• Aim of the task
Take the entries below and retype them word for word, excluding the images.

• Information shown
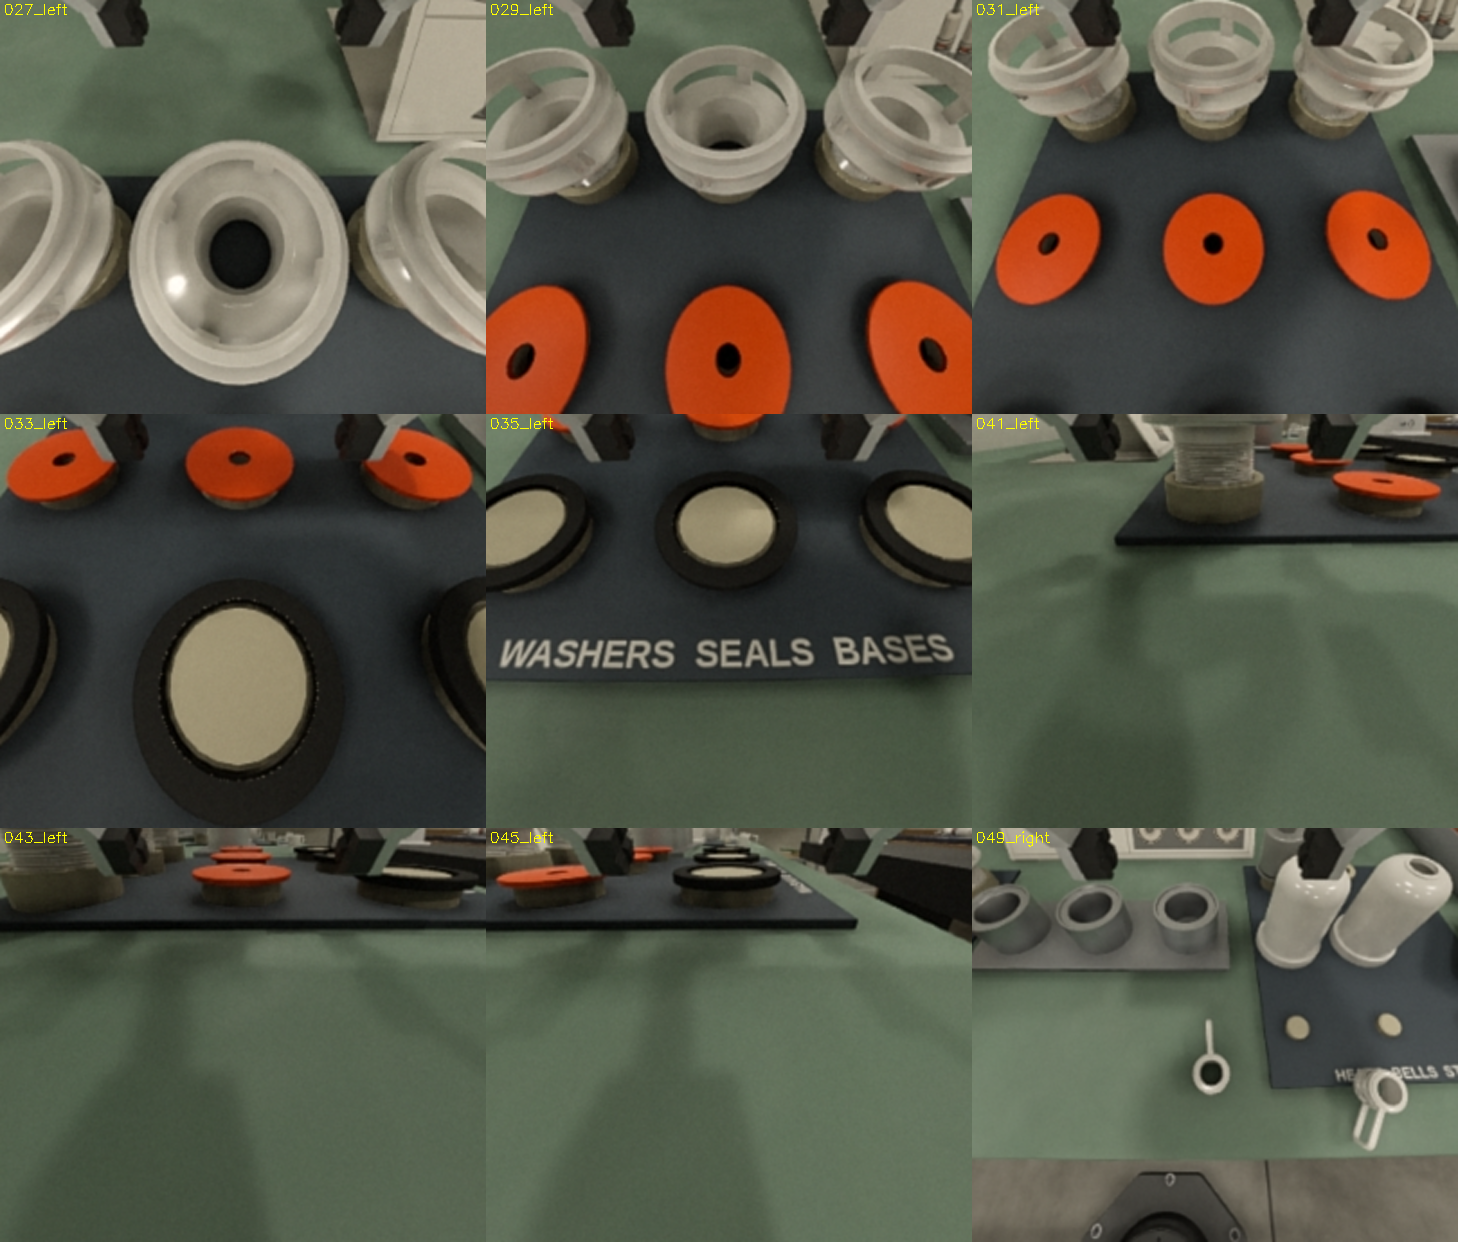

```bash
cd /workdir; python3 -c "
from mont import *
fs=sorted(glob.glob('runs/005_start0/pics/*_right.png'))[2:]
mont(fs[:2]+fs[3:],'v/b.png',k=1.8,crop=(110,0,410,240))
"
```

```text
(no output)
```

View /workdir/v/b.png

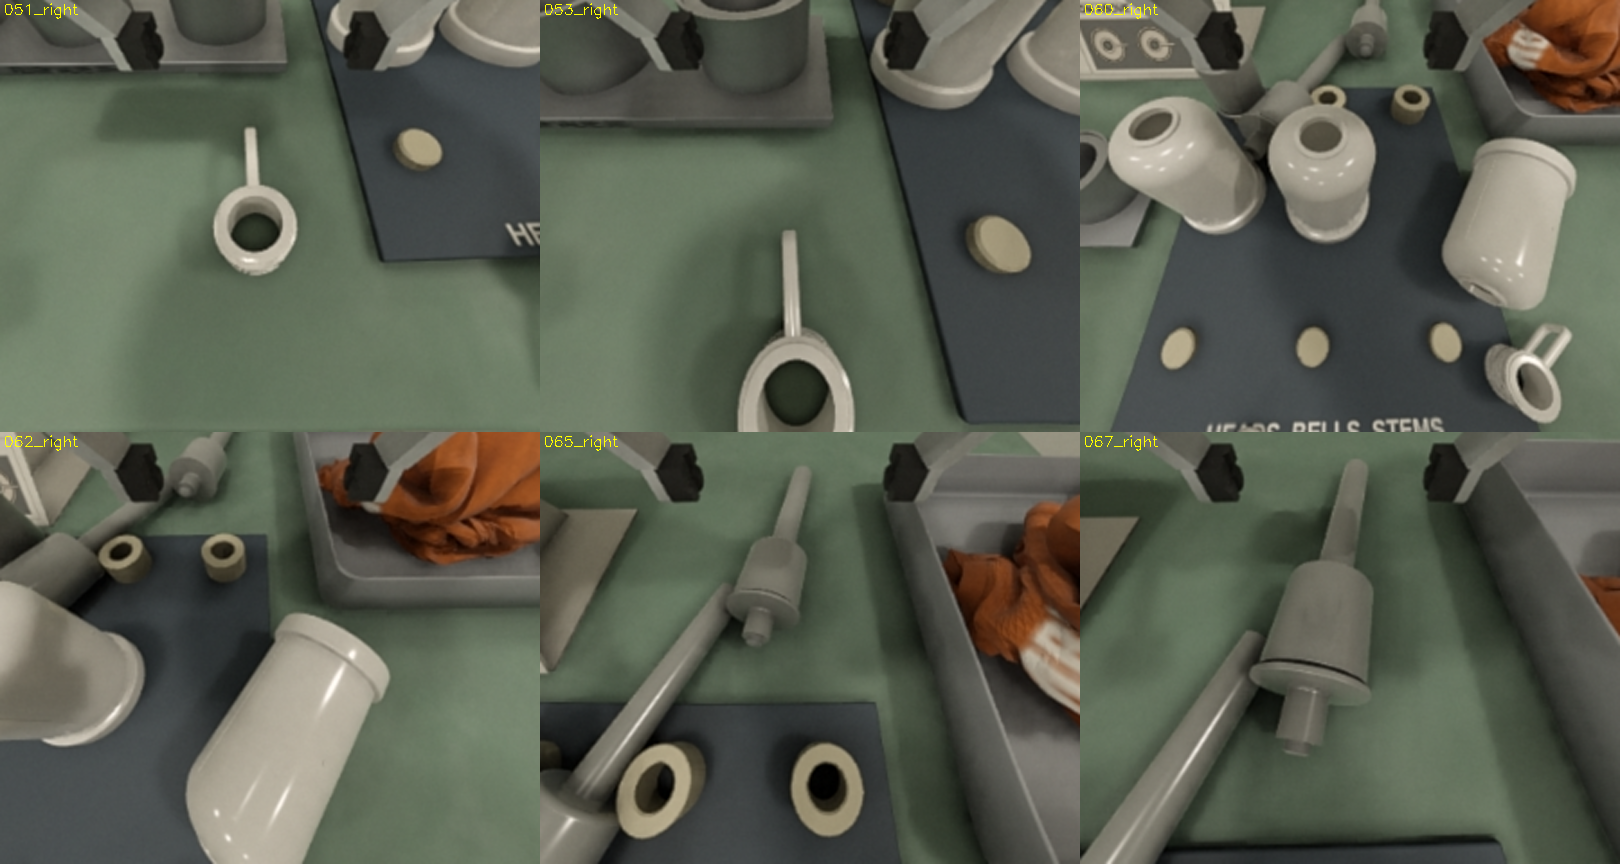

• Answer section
```bash
cd /workdir; python3 -c "
from mont import *
fs=sorted(glob.glob('runs/005_start0/pics/*_right.png'))[2:]
mont(fs[:2]+fs[3:],'v/b.png',k=1.8,crop=(110,0,410,240))
"
```

```text
(no output)
```

View /workdir/v/b.png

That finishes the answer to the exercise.